Como aconteceu seu primeiro livro? Falo de A morte sem nome, primeiro escrito, segundo publicado. Você já escrevia coisas esparsas na adolescência — mas de onde veio a vontade de escrevê-lo, como surgiu a ideia e por que você achava que esse turbilhão daria um livro? Você queria, nessa época, ser de fato um escritor?

Na época de A morte sem nome eu já era um escritor. E tinha plena consciência disso. Eu sabia que estava escrevendo um livro-livro. Antes dele, escrevi várias coisas, tentativas de romances, que não levavam a lugar algum. De toda forma, eu já sentia prazer com isso, sabia que é o que eu mais gostava de fazer e é o que eu faria pelo resto da vida – ganhando dinheiro com isso ou não, publicando ou não. Eu era um escritor e sentia que tinha talento – mas sentia também que ainda não estava encontrando a forma, não estava conseguindo me expressar. A morte sem nome foi uma epifania, o momento em que eu consegui transmitir aquela corrente elétrica da minha mente pelos dedos, para o teclado e a página. Agora, eu não pensava em publicação, reconhecimento, nada. Tanto que escrevi o livro e simplesmente guardei. Bem, mostrei pra uns amigos, minha mãe… Mas não mandei pra editora alguma. Não achava que faria diferença, mesmo que fosse publicado. Eu não via muito sentido em publicar, na verdade… Até hoje eu questiono um pouco se há sentido em publicar. Eu poderia estar escrevendo ainda por prazer – e ganhar dinheiro com qualquer outra coisa, mais dinheiro, poderia até ser alguma coisa que me desse prazer, sei lá. Mas me lembro do que minha mãe me disse naquela época, quando eu questionava o motivo de mandar o livro para algum concurso, ou alguma editora. Eu perguntava por que eu deveria fazer isso. E ela disse simplesmente: “Porque isso está ocupando um espaço muito grande e importante na sua vida, e você não pode viver com isso escondido.”
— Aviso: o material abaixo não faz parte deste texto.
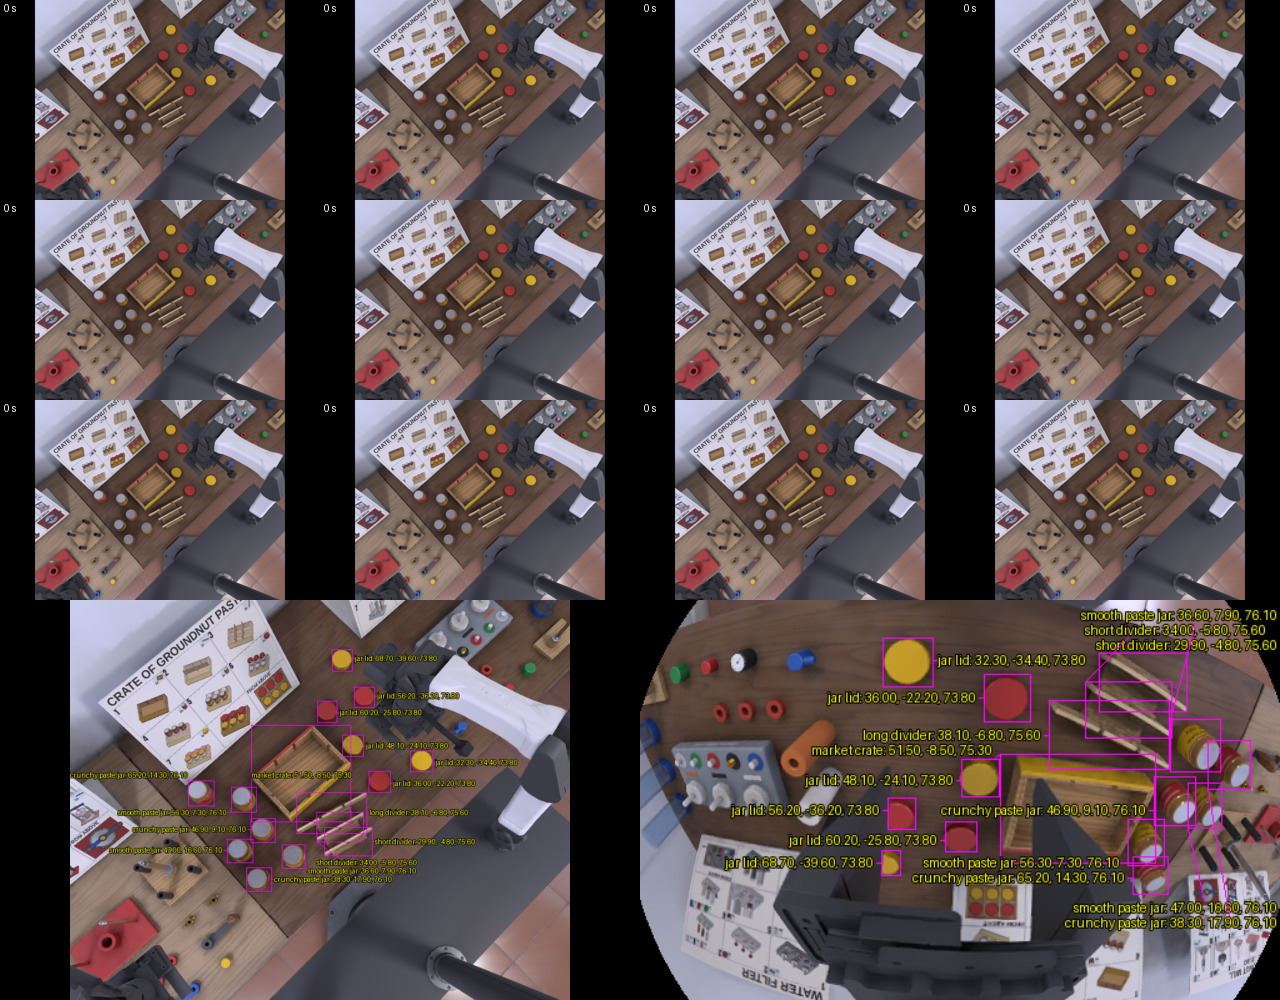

Sobre seu terceiro livro, Feriado de mim mesmo, considerando o modo como vive o personagem — trancado em casa, traduzindo —, você diria que este livro é o que teria mais traços de quem você é hoje? Como encara a relativa solidão do seu trabalho, ou não acha que a solidão necessariamente se relaciona com o ser escritor/tradutor?

Feriado de mim mesmo é um livro muito objetivo. É quase eu me olhando de fora; todos os meus outros livros são muito mais pessoais, falam muito mais do meu universo interno, meus ideais… Veja só, Feriado de mim mesmo não tem meninos andróginos com franja na cara, nem répteis… ESSE é meu mundo – meninos andróginos e répteis. Haha. Então eu não acho que Feriado tem tanto a ver comigo – mas claro que visto de fora, objetivamente, tem muito da minha rotina, é o livro que tem mais fatos concretos da minha vida. E tem a bandeira do individualismo, que é minha. A literatura para mim é a arte perfeita por eu poder trabalhar sozinho. Adoro trabalhar sozinho, viver sozinho, sou muito individualista. Mas não acho isso uma regra para o escritor/tradutor. Tem muito escritor bom por aí casado, escrevendo com filhos correndo em volta do computador. Costumo dizer que a literatura não se alimenta da solidão, só a viabiliza.

Uma característica interessante no seu estilo de escrita é a repetição e retomada das palavras de forma enfática — um elemento da frase anterior dá início à frase nova e a escrita vai se desenvolvendo como uma costura feita à mão, uma espiral. Você pensa nessas questões de estilo quando escreve, ou seja, modifica muito o texto para que ele tenha esta ou aquela estrutura, ou tudo se dá de forma espontânea? Pergunto o mesmo em relação às imagens que você descreve no livro, bem como os personagens: eles são criados antes da escrita ou o processo é simultâneo? Ou nada disso?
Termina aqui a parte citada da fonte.